The first match ended with record companies celebrating and a Brainerd single mother stunned with a $220,000 bill for illegal file sharing. Now both sides are gearing up for a rematch to begin today.
Although the recording industry maintains it is confident of a repeat victory, Jammie Thomas-Rasset has a new legal team and a new strategy that challenges all music copyrights, arguing that the songs belong to the artists, not the record companies.
The future of file-sharing, and possibly the music industry, may depend on what happens in the Minneapolis Federal Courthouse, room 15E.
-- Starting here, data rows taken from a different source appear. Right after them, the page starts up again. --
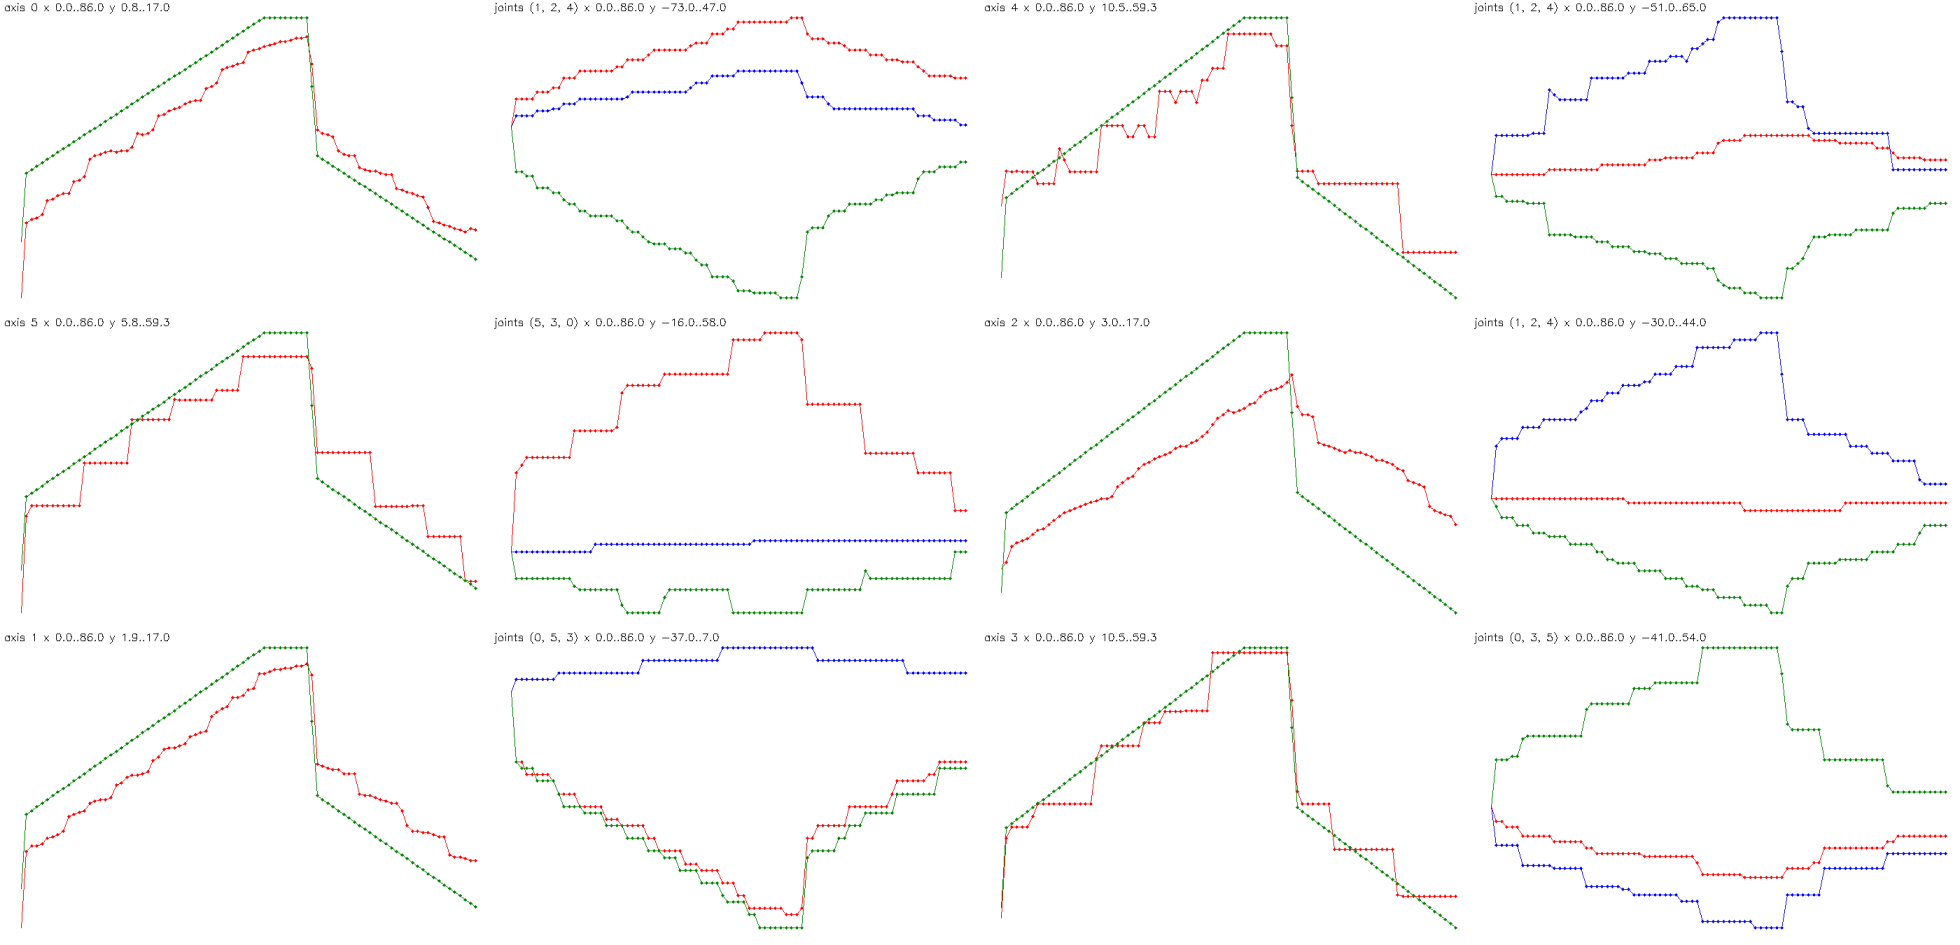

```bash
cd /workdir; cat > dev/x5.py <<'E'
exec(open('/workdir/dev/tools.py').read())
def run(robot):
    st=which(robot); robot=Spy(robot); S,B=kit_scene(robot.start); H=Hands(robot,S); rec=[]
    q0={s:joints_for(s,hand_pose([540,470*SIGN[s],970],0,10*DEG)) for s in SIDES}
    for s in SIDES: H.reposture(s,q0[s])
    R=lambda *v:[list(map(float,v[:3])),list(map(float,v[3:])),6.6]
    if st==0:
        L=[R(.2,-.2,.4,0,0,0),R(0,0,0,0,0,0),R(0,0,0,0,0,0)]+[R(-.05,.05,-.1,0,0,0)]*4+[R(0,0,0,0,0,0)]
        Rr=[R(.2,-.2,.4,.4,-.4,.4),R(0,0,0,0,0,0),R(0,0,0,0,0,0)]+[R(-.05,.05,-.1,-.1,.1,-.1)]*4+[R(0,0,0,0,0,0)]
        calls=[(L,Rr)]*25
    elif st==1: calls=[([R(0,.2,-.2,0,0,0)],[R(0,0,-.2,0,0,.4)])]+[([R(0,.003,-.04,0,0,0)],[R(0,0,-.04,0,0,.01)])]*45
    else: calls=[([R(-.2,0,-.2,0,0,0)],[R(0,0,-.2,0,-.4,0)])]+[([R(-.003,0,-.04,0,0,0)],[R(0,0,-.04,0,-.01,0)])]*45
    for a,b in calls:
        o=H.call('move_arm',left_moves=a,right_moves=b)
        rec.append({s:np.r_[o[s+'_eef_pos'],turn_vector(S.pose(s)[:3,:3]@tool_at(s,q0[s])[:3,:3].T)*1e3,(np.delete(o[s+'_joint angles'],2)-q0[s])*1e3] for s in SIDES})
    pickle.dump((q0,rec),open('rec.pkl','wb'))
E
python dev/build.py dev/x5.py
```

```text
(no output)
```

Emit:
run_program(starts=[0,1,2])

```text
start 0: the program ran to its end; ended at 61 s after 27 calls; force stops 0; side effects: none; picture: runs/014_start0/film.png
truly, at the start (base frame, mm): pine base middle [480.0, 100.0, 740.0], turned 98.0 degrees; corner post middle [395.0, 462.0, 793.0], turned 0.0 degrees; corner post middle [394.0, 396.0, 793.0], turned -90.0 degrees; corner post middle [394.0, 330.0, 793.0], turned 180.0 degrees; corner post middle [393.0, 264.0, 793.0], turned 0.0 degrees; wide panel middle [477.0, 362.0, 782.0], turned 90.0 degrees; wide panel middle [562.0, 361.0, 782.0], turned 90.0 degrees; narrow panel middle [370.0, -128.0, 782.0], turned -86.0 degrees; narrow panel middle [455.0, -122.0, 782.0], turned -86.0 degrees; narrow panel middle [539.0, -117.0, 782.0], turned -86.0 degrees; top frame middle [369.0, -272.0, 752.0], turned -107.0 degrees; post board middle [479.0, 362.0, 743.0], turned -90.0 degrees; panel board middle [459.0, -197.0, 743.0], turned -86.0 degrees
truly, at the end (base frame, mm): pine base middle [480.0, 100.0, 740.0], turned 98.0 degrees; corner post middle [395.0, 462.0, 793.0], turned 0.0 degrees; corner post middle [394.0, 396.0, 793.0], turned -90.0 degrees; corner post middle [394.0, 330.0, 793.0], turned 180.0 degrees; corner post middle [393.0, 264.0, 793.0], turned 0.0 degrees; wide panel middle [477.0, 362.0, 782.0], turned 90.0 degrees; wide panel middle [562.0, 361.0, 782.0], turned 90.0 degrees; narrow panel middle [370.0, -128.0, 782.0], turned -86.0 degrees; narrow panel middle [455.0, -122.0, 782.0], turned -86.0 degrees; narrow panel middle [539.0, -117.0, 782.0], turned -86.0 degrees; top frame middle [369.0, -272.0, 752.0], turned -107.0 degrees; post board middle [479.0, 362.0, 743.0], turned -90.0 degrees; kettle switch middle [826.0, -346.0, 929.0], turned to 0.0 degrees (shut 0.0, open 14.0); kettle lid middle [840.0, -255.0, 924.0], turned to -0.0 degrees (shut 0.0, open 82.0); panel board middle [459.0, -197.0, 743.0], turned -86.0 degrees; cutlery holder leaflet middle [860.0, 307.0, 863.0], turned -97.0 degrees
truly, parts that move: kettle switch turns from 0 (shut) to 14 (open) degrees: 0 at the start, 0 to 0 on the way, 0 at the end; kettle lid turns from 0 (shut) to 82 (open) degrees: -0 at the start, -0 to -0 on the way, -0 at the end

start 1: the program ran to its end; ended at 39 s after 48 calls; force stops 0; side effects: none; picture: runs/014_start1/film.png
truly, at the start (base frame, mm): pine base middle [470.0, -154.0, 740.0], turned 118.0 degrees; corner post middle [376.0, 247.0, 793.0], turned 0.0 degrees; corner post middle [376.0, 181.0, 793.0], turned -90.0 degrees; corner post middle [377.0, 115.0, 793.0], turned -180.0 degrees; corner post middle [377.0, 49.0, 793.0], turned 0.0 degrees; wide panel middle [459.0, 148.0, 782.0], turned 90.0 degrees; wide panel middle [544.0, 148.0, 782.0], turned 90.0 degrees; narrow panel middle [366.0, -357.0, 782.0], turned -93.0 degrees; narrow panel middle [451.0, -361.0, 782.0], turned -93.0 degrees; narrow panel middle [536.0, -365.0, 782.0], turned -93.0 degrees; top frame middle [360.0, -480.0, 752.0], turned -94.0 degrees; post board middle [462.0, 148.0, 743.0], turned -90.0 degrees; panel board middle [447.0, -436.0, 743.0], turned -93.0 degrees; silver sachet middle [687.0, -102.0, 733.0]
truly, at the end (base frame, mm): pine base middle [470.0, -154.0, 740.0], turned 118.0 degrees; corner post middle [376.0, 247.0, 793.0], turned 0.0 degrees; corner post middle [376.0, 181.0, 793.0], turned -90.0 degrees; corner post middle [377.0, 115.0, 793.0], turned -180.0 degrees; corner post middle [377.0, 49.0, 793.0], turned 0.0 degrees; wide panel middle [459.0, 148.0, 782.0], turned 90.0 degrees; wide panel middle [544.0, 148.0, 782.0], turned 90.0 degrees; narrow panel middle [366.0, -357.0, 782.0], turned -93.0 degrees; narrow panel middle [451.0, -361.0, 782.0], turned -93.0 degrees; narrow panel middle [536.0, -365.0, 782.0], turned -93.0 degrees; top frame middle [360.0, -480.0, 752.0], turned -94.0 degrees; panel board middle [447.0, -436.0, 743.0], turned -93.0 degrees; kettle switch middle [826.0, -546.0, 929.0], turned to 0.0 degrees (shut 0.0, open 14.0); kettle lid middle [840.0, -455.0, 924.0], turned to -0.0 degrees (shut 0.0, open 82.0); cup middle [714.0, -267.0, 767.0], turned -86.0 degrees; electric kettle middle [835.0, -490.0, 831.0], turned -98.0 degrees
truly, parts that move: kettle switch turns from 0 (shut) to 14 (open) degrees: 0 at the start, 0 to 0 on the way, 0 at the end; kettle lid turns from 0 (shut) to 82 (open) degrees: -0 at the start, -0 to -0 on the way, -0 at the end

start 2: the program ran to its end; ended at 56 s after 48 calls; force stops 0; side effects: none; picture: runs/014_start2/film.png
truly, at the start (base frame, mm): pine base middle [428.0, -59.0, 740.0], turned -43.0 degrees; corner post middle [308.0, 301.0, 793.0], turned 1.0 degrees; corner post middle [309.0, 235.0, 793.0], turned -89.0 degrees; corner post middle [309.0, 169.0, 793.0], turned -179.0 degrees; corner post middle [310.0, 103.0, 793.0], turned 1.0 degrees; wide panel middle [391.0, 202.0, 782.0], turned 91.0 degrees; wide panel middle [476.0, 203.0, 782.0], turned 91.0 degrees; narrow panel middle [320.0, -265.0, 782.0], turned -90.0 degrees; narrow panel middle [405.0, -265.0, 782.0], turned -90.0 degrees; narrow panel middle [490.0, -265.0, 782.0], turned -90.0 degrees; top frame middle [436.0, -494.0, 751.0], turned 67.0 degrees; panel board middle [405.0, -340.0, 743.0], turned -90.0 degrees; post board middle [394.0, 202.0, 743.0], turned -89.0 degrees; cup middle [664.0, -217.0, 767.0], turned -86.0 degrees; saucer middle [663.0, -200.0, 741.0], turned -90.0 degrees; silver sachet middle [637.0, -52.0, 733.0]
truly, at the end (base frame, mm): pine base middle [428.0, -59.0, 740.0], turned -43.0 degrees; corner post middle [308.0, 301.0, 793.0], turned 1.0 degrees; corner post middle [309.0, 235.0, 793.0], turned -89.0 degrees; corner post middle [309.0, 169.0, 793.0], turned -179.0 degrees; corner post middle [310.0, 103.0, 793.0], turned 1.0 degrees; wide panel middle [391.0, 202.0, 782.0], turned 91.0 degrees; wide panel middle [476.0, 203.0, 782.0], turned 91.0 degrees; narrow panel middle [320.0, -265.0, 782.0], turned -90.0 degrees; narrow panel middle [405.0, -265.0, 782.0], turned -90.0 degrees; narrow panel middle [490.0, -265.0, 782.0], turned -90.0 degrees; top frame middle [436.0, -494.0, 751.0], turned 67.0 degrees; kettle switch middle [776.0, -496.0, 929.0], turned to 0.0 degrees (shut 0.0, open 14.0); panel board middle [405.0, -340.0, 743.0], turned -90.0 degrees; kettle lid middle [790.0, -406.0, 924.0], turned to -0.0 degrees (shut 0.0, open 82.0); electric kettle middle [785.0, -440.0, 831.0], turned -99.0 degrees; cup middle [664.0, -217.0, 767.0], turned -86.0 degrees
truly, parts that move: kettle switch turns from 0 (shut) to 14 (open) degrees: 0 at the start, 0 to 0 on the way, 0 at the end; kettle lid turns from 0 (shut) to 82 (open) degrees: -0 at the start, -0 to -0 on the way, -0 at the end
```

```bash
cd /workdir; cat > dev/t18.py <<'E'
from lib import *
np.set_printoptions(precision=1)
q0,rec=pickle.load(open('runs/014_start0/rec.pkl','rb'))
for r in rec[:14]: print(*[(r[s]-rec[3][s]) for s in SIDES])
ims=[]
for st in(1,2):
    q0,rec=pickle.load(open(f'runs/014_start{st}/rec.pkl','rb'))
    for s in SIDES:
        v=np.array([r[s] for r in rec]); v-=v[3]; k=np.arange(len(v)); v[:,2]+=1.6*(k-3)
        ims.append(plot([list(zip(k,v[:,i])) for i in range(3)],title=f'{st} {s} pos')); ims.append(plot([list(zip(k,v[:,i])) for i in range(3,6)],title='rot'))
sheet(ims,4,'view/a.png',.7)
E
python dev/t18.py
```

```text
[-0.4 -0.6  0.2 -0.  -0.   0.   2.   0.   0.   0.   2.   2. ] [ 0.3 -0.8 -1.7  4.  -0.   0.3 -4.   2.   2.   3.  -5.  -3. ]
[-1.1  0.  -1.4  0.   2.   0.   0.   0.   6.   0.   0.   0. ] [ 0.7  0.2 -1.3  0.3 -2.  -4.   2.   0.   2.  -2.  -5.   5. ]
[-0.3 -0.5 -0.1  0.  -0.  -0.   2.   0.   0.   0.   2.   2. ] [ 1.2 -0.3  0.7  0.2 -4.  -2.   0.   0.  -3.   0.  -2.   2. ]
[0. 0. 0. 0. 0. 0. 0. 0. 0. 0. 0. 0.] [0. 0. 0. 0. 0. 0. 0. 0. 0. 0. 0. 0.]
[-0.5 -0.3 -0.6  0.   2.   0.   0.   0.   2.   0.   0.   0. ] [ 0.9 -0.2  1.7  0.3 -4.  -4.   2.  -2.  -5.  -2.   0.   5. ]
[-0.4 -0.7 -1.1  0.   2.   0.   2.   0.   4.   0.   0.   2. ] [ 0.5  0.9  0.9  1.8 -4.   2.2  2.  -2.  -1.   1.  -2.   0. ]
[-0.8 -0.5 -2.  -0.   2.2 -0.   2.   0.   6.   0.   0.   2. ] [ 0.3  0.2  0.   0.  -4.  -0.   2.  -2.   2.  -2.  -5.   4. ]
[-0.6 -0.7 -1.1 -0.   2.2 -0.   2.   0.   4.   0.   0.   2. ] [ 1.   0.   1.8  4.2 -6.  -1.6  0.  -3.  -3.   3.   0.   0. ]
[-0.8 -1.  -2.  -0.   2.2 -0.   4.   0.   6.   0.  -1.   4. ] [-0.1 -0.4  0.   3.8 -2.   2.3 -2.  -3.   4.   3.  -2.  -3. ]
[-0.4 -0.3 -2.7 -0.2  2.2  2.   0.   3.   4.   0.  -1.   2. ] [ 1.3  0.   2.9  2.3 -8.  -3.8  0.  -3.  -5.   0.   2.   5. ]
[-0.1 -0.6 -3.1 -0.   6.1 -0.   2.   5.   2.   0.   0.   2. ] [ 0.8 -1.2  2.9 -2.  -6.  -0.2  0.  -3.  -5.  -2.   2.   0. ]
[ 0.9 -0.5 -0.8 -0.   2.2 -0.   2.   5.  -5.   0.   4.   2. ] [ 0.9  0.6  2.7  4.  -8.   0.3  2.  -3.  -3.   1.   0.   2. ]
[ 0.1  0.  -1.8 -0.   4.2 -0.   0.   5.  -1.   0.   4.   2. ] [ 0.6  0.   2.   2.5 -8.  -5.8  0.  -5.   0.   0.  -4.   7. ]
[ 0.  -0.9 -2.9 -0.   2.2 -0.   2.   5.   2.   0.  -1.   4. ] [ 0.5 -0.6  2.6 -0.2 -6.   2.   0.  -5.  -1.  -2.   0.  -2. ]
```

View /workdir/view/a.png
In 2006, the Recording Industry Association of America (RIAA) accused Jammie Thomas, then 28, of illegally downloading and distributing 24 songs through Kazaa, a file-sharing network. The record companies claimed she used Kazaa to download 1,700 songs.
Of more than 30,000 suits brought by the recording industry against file-sharers, Thomas-Rasset's is the only one to go to a jury trial.
Before her trial in 2007 she had a chance to settle for between $3,000 and $5,000, said Cara Duckworth, spokeswoman for the RIAA. She fought instead, denying that she had downloaded or distributed any music.
A federal jury in Duluth found the mother of two liable for copyright infringement and set damages at $9,250 per song or $220,000, more than six times the $36,000 a year she said she made working for the Mille Lacs Band of Ojibwe.
But months later, presiding Judge Michael Davis dismissed the verdict, saying he had erred when telling the jury that simply making songs available constituted infringement.